После военного переворота в Афинах пять лет назад большинство греков-киприотов ценили свою независимость от материковой Греции больше, чем когда-либо, и больше не хотели объединения. Теперь конфликт назревал между такими греками-киприотами, как Христос, которые по-прежнему призывали к энозису, и теми, кто этого не хотел. Противостояние все больше обострялось.
– Отчего ты стал таким трусом? – возмущался Христос.
– Дело не в трусости, – отвечал Маркос, не отрываясь от дела.
Было около десяти утра, и он брился, методично снимая станком густую белую пену со щек и наблюдая, как постепенно появляется его лицо. Полностью сосредоточившись на этом занятии, Маркос смотрел на свое отражение в зеркале, не обращая внимания на стоящего на пороге ванной брата.
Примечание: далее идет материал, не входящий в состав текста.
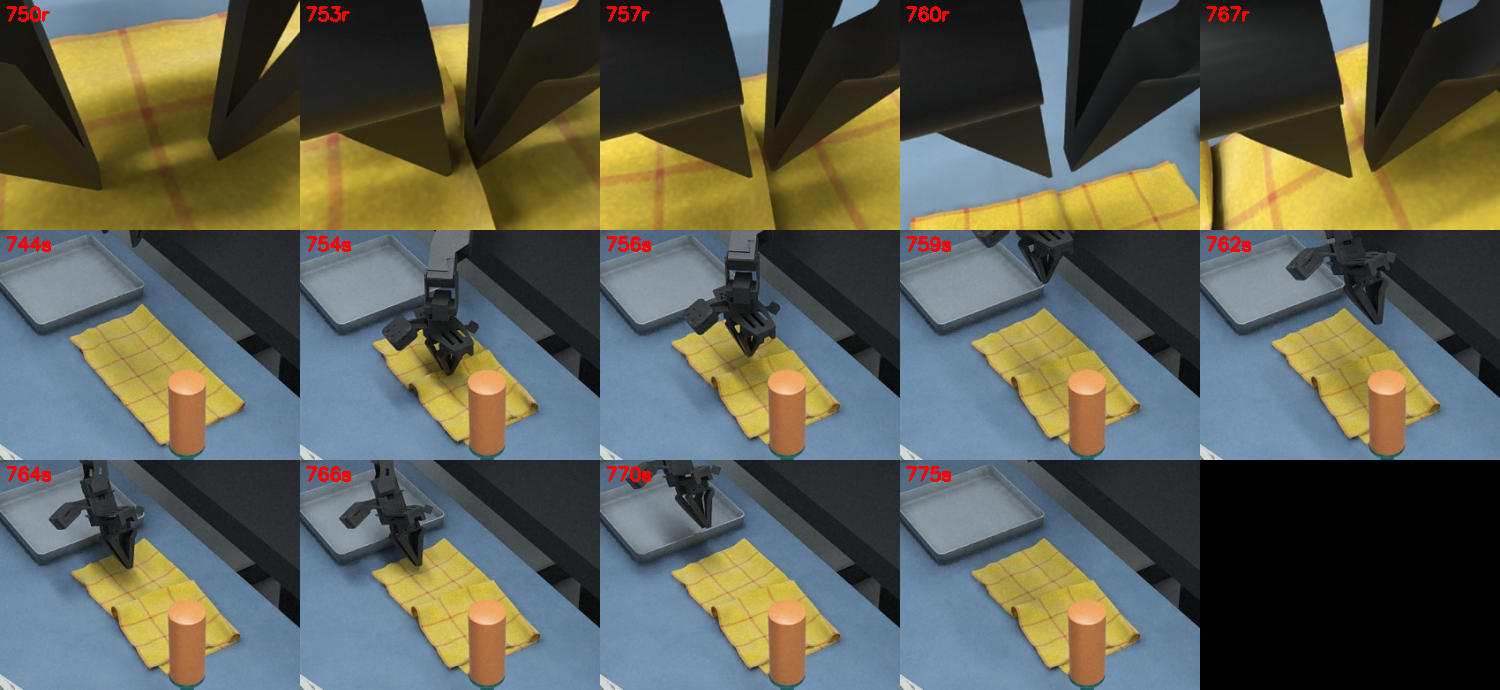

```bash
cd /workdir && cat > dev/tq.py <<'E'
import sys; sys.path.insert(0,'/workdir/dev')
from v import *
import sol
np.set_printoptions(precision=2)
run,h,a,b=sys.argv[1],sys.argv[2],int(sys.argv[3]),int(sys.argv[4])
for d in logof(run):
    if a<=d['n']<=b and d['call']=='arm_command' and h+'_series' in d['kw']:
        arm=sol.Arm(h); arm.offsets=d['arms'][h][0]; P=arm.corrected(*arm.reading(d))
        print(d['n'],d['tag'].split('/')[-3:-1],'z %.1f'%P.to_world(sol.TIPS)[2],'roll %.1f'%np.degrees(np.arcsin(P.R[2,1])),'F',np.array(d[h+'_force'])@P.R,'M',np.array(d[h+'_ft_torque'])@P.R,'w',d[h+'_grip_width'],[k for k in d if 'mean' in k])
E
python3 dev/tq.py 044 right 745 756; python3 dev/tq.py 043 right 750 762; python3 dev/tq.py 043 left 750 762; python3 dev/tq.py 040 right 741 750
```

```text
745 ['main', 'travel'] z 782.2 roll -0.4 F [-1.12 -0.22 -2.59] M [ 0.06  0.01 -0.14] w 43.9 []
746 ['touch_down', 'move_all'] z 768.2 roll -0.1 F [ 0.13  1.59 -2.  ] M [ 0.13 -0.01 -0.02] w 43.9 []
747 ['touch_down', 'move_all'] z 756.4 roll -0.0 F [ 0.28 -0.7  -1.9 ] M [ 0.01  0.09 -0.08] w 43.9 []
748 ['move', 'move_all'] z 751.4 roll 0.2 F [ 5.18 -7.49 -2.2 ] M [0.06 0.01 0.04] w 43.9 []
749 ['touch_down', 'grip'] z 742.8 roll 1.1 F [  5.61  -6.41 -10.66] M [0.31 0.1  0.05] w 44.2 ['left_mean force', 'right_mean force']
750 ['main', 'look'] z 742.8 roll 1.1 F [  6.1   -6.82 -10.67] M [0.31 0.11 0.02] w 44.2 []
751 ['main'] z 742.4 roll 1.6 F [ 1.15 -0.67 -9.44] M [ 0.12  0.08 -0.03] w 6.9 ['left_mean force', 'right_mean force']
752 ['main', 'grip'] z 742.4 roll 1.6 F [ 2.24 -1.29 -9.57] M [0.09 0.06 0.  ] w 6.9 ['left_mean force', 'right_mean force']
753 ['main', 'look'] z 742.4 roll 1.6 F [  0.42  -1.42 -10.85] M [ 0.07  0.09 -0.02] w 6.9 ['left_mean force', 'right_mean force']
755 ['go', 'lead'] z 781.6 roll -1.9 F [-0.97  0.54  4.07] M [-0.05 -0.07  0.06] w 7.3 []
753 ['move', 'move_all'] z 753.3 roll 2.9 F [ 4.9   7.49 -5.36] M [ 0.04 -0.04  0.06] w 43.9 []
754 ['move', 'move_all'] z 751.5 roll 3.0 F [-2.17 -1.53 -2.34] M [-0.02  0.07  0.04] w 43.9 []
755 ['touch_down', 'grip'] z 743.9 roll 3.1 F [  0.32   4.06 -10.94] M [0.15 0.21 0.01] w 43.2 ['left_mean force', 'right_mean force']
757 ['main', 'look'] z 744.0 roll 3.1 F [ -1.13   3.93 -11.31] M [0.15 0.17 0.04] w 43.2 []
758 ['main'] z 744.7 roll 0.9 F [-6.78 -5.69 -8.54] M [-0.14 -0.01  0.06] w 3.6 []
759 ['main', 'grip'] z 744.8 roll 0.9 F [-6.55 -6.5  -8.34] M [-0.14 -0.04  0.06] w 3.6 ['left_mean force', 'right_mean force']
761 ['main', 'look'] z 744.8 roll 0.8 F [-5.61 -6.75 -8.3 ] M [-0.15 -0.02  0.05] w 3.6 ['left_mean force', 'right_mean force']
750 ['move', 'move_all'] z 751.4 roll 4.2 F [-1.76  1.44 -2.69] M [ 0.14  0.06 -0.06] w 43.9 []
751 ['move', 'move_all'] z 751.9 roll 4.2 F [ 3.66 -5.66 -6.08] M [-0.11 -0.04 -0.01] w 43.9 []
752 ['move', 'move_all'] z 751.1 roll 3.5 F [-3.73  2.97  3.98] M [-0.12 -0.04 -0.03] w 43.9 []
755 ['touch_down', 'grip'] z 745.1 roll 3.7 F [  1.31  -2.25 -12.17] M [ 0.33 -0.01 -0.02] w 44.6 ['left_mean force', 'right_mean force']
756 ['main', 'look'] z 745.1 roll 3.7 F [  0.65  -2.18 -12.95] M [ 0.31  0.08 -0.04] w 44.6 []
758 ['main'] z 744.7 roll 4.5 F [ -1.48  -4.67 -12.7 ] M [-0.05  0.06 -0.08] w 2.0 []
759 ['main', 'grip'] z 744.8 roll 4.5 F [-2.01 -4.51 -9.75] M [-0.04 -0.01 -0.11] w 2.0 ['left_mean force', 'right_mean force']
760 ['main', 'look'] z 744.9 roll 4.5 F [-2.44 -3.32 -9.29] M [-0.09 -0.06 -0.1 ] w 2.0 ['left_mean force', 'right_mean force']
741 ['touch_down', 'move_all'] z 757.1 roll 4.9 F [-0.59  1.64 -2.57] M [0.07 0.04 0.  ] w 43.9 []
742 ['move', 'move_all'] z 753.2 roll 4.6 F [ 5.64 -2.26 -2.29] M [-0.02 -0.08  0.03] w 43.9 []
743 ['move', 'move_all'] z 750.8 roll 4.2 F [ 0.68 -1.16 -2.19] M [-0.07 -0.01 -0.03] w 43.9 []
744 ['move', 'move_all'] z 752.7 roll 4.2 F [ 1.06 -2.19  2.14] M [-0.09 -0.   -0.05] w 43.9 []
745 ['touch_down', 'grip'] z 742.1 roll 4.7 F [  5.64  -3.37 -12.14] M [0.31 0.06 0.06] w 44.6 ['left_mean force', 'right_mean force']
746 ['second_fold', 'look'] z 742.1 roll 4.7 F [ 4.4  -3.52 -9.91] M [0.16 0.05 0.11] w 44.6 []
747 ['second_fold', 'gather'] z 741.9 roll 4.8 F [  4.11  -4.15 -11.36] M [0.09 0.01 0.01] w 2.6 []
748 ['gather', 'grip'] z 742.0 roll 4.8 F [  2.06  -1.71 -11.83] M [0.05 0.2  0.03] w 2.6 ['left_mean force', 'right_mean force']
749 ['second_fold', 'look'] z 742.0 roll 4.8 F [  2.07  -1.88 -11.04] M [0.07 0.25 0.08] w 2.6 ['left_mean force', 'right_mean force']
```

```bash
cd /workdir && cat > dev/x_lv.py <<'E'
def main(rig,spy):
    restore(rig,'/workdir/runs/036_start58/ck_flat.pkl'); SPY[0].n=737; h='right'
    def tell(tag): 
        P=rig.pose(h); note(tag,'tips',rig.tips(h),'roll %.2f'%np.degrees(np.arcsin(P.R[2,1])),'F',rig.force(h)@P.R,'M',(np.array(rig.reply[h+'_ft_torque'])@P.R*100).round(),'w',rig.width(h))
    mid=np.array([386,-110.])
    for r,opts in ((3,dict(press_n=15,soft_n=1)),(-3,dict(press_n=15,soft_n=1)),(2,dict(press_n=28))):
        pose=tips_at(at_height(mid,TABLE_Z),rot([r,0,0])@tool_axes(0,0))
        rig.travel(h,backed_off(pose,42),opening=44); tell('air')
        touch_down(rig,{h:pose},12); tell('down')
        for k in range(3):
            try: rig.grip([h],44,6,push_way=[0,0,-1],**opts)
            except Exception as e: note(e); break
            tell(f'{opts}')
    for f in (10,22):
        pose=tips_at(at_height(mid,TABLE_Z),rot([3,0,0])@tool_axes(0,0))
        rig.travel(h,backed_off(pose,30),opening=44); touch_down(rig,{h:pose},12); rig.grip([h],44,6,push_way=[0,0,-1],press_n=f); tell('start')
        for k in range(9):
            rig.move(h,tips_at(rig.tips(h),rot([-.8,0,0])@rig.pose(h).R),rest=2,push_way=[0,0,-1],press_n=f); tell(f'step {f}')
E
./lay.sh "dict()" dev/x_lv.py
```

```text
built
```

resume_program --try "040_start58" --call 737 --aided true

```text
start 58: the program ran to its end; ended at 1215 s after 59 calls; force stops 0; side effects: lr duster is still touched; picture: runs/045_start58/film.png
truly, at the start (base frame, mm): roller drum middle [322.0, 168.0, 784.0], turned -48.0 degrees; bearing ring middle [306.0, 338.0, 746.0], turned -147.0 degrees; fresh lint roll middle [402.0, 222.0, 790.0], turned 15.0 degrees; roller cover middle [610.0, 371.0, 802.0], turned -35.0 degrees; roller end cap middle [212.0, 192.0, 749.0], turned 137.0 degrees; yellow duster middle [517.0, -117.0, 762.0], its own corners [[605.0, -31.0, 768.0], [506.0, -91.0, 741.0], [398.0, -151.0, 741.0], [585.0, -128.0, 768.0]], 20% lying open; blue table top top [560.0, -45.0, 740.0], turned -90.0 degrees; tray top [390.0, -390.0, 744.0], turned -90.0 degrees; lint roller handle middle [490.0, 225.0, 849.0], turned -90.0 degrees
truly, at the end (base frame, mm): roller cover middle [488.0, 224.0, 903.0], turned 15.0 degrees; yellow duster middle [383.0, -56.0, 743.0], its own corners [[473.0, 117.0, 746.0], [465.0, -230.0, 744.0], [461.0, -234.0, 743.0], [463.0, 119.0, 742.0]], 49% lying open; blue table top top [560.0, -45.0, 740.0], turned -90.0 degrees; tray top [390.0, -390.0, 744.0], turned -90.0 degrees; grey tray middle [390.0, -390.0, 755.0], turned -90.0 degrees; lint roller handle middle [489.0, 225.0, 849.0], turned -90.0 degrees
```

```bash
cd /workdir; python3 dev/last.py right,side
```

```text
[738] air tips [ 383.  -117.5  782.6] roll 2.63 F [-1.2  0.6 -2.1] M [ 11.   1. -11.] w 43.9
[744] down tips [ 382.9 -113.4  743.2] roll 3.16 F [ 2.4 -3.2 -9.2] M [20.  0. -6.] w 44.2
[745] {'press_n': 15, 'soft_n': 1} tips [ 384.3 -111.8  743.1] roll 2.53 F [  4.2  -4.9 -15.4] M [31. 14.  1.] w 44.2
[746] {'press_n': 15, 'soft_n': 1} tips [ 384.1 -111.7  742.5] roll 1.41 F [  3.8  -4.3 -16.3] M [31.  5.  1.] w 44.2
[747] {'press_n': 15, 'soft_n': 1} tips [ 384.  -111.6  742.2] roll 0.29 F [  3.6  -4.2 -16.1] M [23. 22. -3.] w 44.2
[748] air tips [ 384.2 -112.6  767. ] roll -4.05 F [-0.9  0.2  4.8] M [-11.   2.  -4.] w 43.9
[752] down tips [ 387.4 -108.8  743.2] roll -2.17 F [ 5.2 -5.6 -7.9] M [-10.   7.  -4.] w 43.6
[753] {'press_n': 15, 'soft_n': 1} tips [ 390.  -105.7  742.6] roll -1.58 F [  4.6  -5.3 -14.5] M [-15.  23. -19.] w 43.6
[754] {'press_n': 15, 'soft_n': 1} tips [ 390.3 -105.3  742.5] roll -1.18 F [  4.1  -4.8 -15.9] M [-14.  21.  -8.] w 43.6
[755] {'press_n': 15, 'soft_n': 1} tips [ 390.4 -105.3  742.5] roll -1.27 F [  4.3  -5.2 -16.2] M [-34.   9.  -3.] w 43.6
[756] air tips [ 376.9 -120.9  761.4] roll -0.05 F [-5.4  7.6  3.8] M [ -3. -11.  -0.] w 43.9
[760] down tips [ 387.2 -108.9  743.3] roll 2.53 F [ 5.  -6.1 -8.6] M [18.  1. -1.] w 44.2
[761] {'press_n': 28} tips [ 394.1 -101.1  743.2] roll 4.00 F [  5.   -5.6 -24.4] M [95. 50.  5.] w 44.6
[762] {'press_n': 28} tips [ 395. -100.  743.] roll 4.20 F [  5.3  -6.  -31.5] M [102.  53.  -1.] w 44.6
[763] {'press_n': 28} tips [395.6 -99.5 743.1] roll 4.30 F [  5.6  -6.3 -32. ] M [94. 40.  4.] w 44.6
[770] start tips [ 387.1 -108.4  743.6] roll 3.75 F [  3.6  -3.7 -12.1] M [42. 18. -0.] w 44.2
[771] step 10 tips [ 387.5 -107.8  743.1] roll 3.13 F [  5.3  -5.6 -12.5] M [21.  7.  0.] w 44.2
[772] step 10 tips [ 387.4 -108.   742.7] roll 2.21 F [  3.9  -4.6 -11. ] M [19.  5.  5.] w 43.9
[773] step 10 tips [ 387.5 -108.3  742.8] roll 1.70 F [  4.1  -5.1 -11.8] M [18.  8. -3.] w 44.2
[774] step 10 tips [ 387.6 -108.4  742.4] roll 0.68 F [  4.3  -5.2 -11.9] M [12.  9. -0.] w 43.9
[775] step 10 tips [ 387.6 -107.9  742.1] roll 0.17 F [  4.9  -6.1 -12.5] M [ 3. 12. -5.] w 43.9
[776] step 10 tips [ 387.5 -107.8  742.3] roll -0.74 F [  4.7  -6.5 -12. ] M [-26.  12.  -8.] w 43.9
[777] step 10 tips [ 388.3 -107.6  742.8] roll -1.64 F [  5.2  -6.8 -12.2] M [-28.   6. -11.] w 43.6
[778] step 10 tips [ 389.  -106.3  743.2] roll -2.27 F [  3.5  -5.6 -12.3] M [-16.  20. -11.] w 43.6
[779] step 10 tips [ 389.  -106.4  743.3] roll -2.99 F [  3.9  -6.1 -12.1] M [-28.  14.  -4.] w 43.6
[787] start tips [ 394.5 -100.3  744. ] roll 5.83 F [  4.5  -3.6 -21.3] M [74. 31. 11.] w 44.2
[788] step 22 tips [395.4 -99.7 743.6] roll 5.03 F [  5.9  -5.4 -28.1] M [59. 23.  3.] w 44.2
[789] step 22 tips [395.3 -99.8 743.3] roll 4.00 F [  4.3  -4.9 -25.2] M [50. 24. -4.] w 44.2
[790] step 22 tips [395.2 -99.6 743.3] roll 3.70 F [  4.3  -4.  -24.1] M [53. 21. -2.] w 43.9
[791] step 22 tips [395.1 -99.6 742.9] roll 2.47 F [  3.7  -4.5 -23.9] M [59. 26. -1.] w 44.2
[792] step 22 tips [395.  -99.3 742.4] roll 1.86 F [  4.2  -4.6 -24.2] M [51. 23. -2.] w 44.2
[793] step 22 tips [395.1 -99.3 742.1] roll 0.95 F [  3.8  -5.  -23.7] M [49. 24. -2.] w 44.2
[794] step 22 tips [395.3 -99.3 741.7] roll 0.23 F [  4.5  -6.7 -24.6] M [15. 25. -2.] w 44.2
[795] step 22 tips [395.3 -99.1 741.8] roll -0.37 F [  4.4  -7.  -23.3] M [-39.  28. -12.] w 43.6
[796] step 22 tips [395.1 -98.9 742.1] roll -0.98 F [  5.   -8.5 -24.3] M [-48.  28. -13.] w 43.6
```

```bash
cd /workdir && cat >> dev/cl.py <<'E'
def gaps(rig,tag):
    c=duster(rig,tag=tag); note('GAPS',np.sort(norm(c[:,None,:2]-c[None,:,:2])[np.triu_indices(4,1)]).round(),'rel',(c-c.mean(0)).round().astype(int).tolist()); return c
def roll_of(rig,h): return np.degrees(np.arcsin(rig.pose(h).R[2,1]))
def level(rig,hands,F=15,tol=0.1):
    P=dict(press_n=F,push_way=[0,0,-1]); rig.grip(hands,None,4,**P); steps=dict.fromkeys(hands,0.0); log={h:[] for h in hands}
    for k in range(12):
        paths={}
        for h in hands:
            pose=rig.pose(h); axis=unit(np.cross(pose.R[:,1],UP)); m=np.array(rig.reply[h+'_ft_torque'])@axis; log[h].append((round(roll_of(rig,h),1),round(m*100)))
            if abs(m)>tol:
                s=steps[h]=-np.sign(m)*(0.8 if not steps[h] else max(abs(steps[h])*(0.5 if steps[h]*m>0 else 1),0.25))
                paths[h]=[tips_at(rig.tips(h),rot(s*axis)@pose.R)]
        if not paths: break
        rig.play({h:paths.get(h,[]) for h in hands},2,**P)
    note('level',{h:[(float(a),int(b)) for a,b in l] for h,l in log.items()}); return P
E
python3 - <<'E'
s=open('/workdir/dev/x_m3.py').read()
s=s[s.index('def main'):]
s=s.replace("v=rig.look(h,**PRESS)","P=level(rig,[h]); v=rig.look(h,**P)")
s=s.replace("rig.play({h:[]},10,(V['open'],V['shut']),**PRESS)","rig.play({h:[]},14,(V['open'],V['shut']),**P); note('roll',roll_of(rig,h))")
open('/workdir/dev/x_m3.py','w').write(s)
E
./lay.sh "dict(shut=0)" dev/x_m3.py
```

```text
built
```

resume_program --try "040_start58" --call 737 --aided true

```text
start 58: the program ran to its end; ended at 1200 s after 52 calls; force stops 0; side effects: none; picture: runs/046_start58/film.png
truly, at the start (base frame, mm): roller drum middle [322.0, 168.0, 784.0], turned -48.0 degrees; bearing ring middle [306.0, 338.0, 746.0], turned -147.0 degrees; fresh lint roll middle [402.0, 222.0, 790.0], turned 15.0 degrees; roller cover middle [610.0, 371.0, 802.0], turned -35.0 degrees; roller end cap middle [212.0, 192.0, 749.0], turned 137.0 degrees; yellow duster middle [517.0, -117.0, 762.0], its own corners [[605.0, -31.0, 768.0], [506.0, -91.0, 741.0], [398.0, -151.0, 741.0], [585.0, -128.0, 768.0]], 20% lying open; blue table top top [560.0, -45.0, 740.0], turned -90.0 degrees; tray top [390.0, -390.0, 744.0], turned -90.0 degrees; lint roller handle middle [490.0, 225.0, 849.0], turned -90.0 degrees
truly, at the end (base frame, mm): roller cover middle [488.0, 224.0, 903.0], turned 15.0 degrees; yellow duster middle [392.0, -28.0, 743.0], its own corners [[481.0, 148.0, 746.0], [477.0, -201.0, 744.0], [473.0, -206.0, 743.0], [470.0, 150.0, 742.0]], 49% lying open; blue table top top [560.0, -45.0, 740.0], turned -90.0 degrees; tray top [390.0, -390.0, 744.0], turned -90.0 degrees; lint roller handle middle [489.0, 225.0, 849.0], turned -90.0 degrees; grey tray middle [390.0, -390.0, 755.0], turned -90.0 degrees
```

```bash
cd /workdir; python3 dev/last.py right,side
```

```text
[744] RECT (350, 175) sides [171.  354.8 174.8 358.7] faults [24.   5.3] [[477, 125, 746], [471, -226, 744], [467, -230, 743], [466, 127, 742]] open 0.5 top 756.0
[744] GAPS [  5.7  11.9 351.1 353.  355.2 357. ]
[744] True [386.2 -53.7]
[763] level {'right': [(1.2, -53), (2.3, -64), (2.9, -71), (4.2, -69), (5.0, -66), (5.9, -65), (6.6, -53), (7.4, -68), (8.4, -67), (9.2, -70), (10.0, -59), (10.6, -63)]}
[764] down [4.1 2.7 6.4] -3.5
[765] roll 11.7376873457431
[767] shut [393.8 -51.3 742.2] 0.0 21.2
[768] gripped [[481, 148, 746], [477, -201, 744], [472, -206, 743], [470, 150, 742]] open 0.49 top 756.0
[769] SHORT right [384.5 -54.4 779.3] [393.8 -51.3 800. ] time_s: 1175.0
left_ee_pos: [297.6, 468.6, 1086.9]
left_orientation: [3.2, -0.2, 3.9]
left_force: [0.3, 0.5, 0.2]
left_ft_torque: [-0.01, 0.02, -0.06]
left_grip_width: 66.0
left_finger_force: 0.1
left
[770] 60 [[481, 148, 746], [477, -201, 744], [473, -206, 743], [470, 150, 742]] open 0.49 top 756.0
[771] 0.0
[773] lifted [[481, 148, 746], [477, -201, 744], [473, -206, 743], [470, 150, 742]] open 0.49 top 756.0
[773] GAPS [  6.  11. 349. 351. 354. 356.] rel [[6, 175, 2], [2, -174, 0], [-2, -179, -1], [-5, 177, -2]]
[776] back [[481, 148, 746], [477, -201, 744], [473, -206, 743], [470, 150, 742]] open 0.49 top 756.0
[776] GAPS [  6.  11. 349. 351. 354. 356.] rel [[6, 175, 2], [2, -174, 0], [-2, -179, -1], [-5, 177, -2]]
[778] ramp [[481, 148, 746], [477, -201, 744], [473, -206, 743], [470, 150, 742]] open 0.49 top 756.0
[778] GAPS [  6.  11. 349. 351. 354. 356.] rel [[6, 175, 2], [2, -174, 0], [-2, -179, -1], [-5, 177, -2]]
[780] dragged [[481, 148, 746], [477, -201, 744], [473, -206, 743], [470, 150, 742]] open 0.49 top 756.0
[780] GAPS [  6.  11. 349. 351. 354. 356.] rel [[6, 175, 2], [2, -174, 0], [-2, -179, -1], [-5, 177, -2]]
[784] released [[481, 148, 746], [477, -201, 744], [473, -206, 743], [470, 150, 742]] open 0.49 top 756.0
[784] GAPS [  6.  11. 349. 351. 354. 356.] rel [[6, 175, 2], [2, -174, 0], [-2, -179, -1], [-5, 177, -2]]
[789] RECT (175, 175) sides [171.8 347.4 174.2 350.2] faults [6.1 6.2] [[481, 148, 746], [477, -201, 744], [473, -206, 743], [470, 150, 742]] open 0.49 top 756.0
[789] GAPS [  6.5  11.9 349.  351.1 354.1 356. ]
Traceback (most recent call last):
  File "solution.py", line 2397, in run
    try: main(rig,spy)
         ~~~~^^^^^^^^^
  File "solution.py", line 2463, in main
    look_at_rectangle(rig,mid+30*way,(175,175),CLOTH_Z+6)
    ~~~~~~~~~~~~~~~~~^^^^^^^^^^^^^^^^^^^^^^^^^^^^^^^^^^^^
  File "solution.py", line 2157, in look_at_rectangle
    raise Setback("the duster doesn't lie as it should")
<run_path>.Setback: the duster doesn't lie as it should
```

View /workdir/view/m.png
Христос пришел, чтобы переубедить его. Он не терял надежды.
– Раньше у тебя были убеждения! Была вера! Что с тобой случилось?
– Да ничего со мной не случилось. – Маркос улыбнулся брату. – Возможно, я просто теперь больше знаю.
– И что это значит? Что ты знаешь? – Спокойствие Маркоса выводило Христоса из себя. – Этот остров греческий, он был таким и будет. Он должен быть частью родины! Ради всего святого, Маркос, ты ведь когда-то верил, что надо бороться за энозис!
– Как наш дядя, – спокойно заметил Маркос. – И наш отец.
– Значит, мы сдались? Потому что умерли такие люди, как дядюшка Кириакос?
Брат их матери был казнен британскими властями во время самой кровавой битвы за независимость. Его имя редко упоминалось в семье, но черно-белая фотография на столике в гостиной их родителей служила каждодневным напоминанием.